What is available on the Web?

Currently the Web offers the following through a hypertext, and in some cases, hypermedia interface:

  • Anything served through Gopher
  • Anything served through Wide Area Information Server (WAIS)
  • Anything served through anonymous FTP sites
  • Full Archie services (a FTP search service)
  • Full Veronica services (a Gopher search service)
  • Full CSO, X.500, and whois services (Internet phone book services)
  • Full finger services (an Internet user lookup program)
  • Any library system using PALS (a library database standard)
  • Anything on Usenet
  • Anything accessible through telnet
  • Anything in hytelnet (a hypertext interface to telnet)
  • Anything in techinfo or texinfo (forms of campus-wide information services)
  • Anything in hyper-g (a networked hypertext system in use throughout Europe)
  • Anything in the form of man pages
  • HTML-formatted hypertext and hypermedia documents

How does the Web work?

The Web works under the popular client-server model.

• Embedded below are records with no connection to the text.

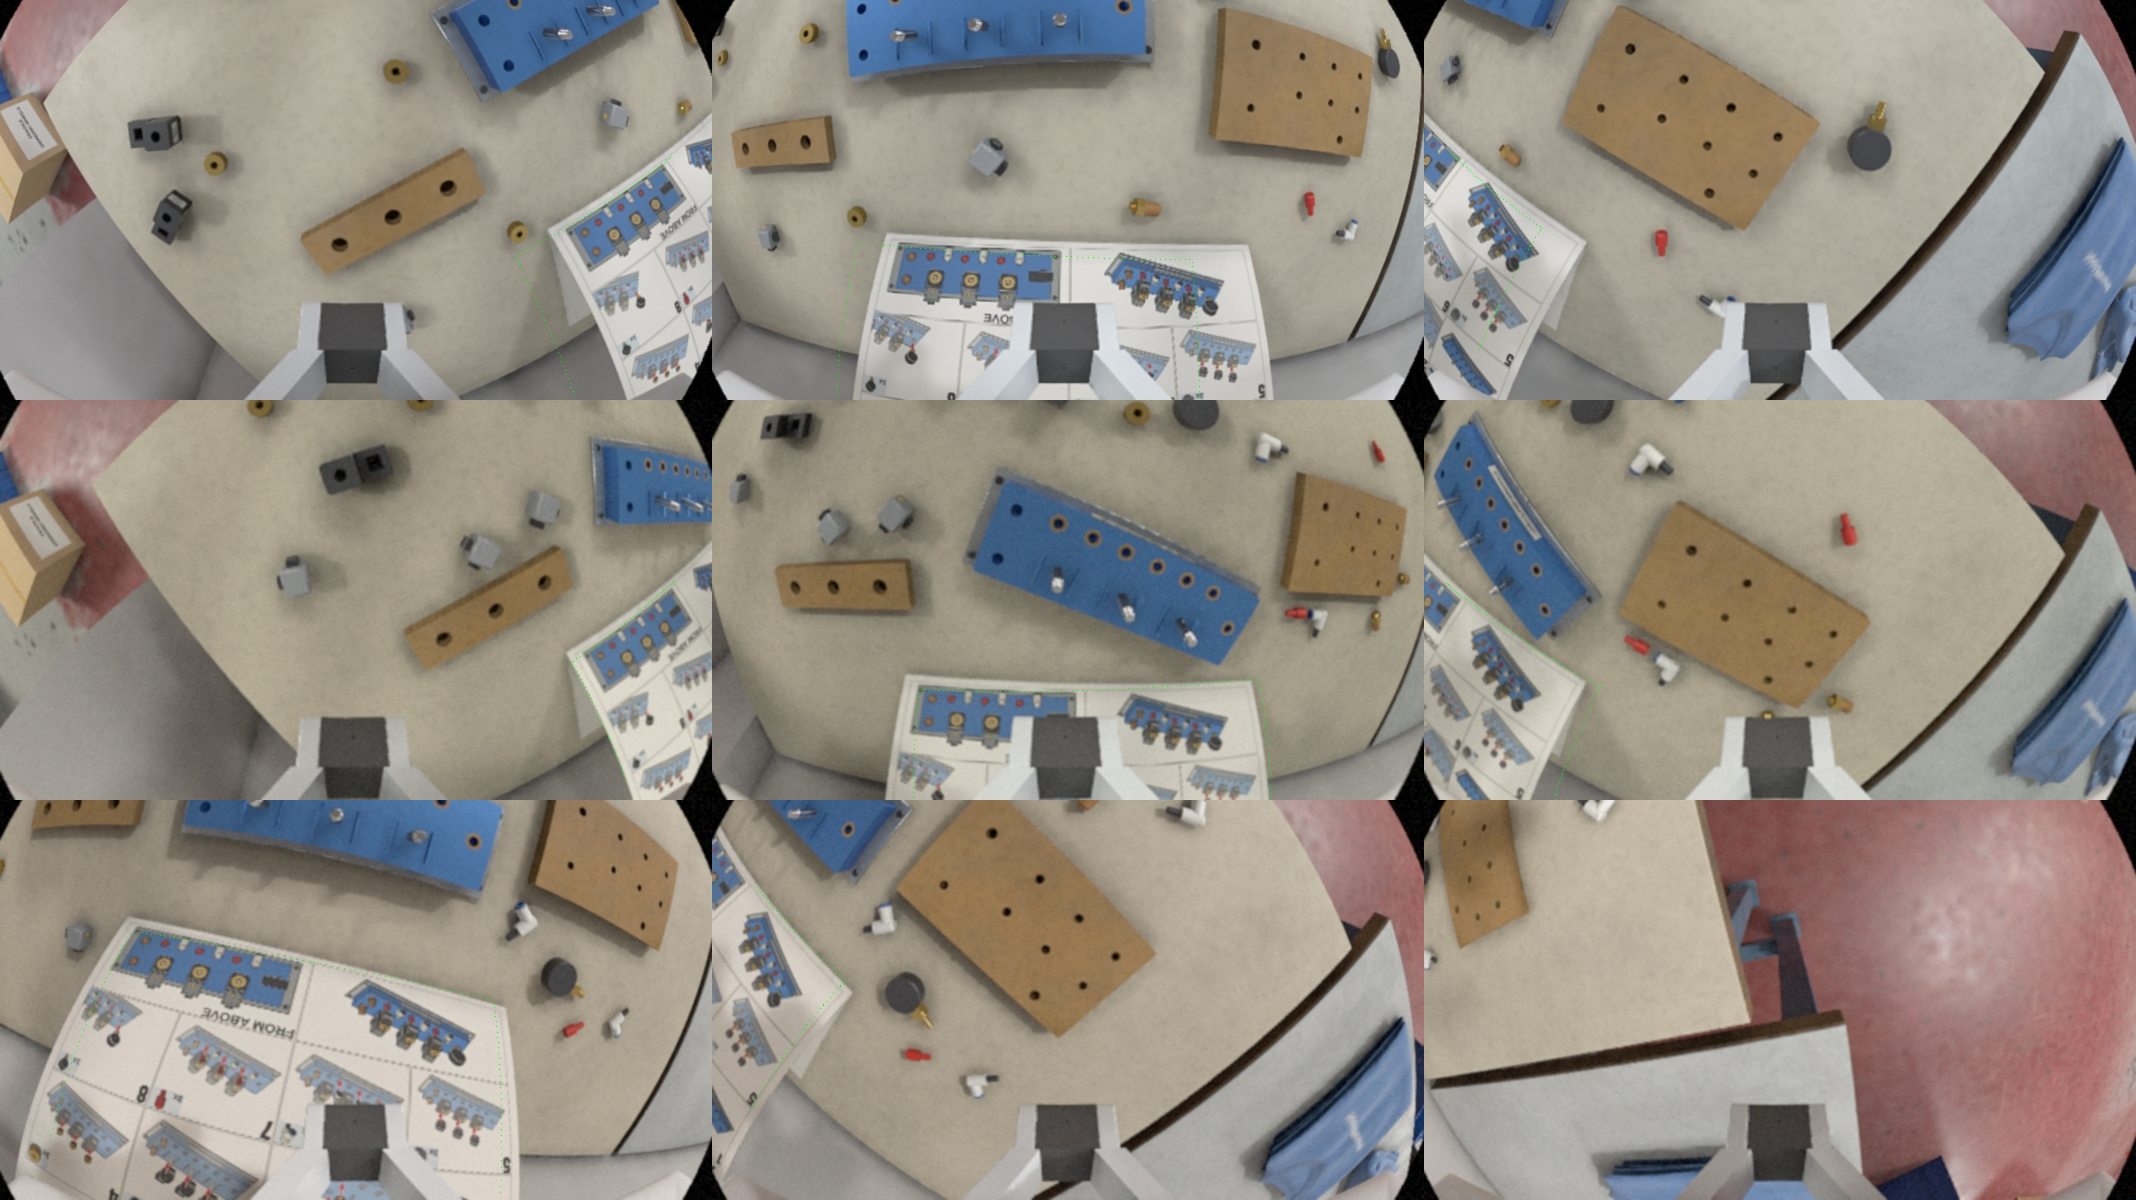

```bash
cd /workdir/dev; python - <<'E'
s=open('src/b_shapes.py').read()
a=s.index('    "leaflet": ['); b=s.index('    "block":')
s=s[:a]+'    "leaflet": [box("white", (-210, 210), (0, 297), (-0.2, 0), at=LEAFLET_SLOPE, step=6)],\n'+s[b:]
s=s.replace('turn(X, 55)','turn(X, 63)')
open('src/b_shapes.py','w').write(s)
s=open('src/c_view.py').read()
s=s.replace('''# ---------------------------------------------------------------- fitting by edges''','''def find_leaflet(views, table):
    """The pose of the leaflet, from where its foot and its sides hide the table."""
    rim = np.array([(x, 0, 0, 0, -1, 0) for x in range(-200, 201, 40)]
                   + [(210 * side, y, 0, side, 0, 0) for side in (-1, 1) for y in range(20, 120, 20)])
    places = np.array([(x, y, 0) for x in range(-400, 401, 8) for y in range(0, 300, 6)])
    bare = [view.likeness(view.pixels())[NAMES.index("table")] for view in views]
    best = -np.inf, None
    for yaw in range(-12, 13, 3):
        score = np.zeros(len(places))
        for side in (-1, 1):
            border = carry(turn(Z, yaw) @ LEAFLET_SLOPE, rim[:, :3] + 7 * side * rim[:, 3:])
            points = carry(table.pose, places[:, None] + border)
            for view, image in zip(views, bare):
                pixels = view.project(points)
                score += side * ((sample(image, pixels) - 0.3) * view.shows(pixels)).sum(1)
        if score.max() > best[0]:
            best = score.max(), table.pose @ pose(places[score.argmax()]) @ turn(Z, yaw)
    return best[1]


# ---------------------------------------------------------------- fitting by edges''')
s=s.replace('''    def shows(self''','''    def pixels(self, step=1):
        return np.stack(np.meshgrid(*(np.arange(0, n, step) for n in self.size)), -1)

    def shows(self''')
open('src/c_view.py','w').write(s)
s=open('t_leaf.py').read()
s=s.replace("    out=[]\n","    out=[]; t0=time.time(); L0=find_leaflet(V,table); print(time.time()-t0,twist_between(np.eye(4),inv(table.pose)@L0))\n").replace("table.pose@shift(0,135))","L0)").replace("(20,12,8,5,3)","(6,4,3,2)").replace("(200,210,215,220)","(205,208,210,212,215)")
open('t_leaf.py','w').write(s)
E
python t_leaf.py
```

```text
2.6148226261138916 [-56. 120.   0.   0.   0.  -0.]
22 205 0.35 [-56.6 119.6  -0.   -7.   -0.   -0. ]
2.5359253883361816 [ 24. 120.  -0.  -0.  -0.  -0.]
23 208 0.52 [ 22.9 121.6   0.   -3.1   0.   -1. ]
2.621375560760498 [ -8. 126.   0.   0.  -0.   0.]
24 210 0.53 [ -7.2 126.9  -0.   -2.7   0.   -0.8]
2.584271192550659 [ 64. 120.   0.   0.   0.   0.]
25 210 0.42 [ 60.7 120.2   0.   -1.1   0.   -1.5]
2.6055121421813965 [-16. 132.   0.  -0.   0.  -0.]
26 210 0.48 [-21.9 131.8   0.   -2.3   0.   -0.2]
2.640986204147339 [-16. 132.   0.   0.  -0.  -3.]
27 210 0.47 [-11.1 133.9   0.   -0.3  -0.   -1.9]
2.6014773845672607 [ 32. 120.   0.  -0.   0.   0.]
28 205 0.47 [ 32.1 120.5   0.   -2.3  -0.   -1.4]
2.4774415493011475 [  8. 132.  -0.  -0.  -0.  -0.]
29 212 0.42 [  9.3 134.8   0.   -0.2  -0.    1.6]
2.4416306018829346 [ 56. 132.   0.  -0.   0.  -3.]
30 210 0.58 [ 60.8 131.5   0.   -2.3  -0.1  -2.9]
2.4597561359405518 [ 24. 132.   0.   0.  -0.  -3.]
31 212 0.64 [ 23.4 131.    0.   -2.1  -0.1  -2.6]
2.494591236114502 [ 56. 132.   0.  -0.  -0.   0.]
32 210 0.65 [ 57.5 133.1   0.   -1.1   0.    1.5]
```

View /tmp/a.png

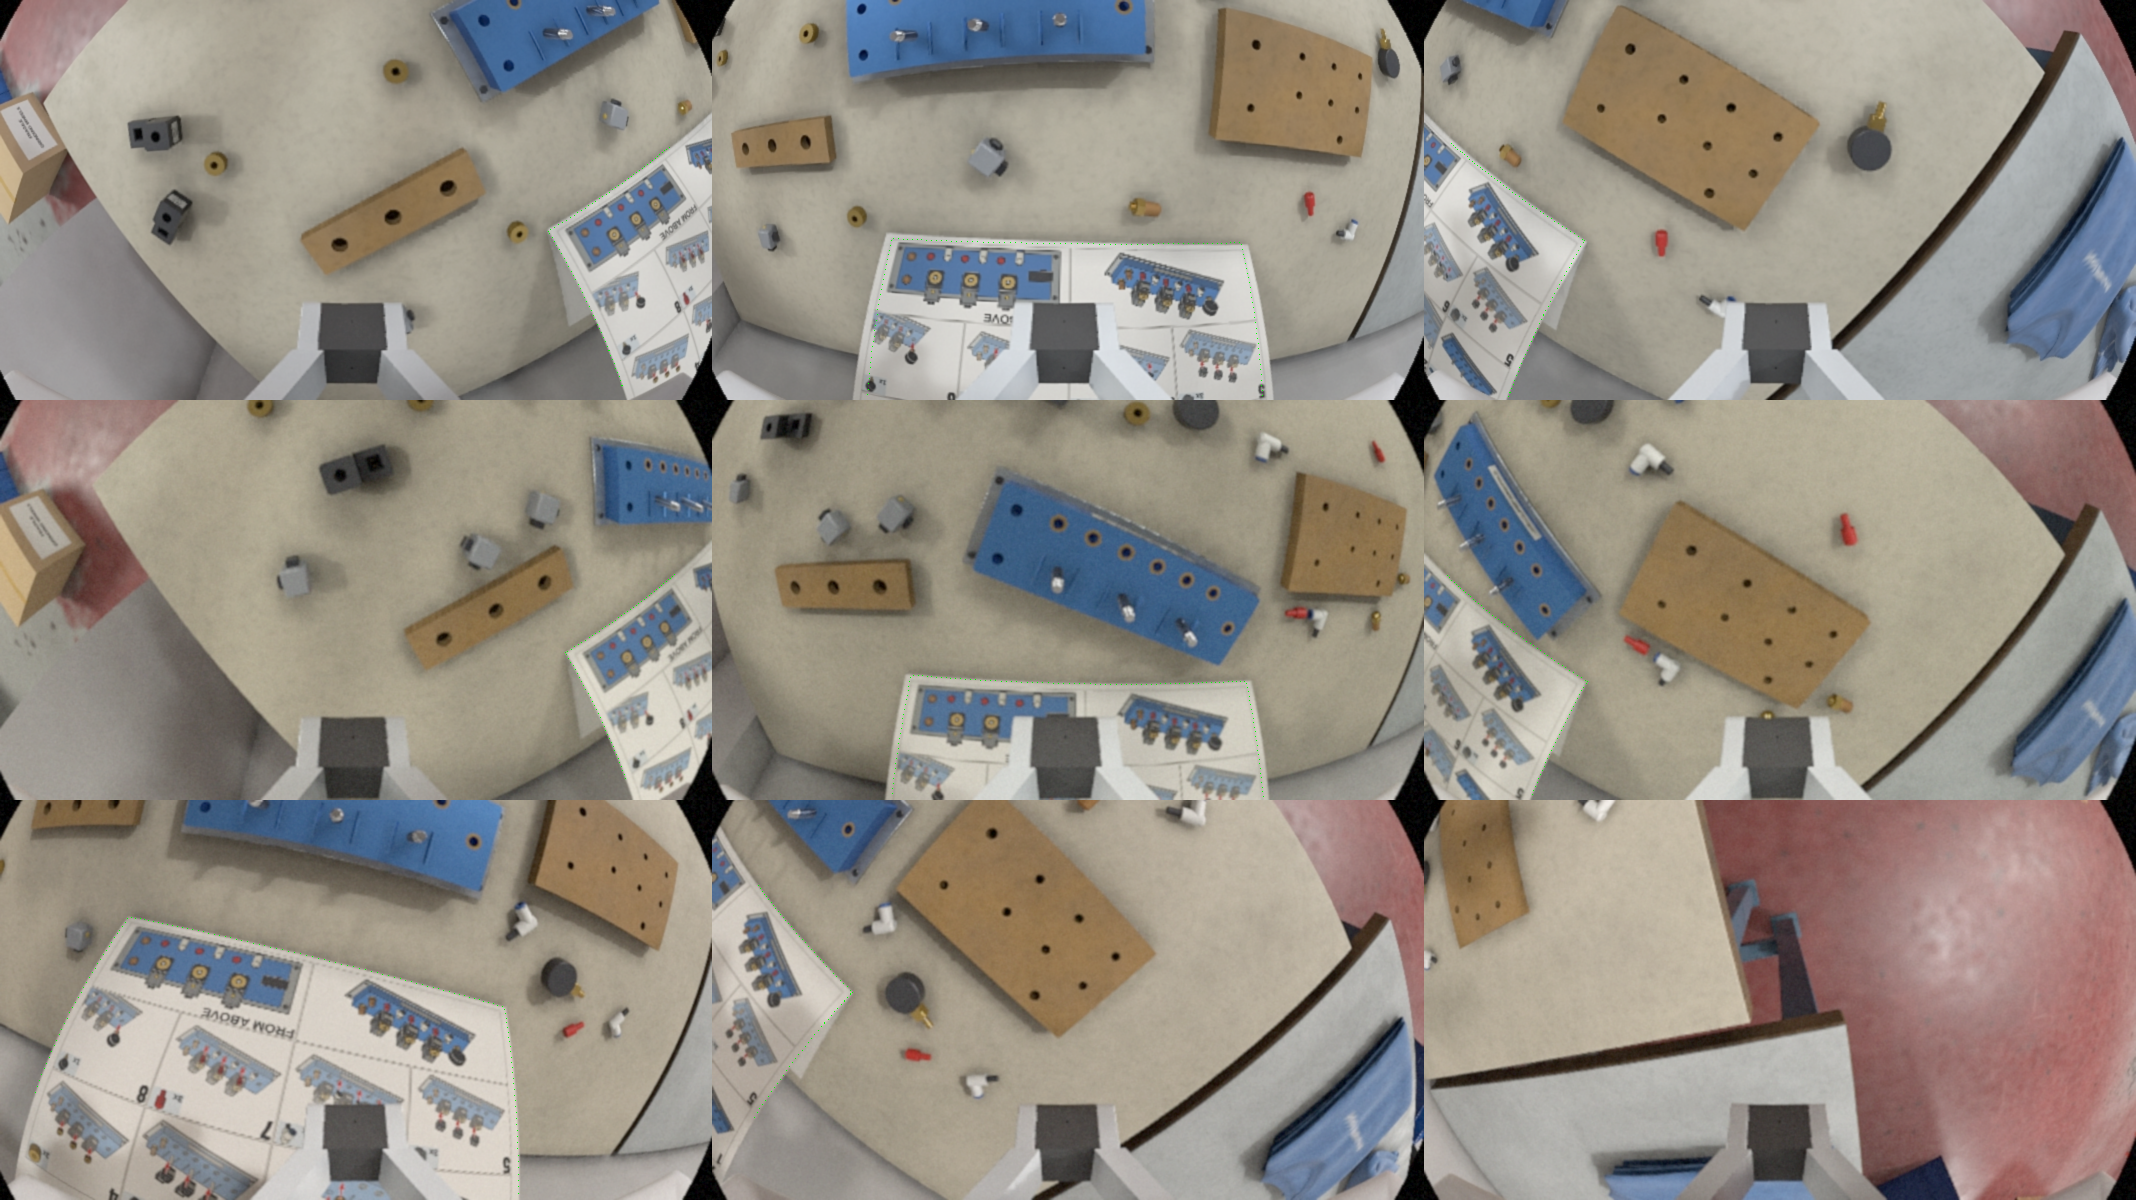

A Web server is a program running on a computer whose only purpose is to serve documents to other computers when asked to. A Web client is a program that interfaces with the user and requests documents from a server as the user asks for them. Because the server does a minimal amount of work (it does not perform any calculations) and only operates when a document is requested, it puts a minimal amount of workload on the computer running it.

Here's an example of how the process works:

  1. Running a Web client (also called a browser), the user selects a piece of hypertext connected to another text - "The History of Computers".
  2. The Web client connects to a computer specified by a network address somewhere on the Internet and asks that computers Web server for "The History of Computers".
  3. The server responds by sending the text and any other media within that text (pictures, sounds, or movies) to the users screen.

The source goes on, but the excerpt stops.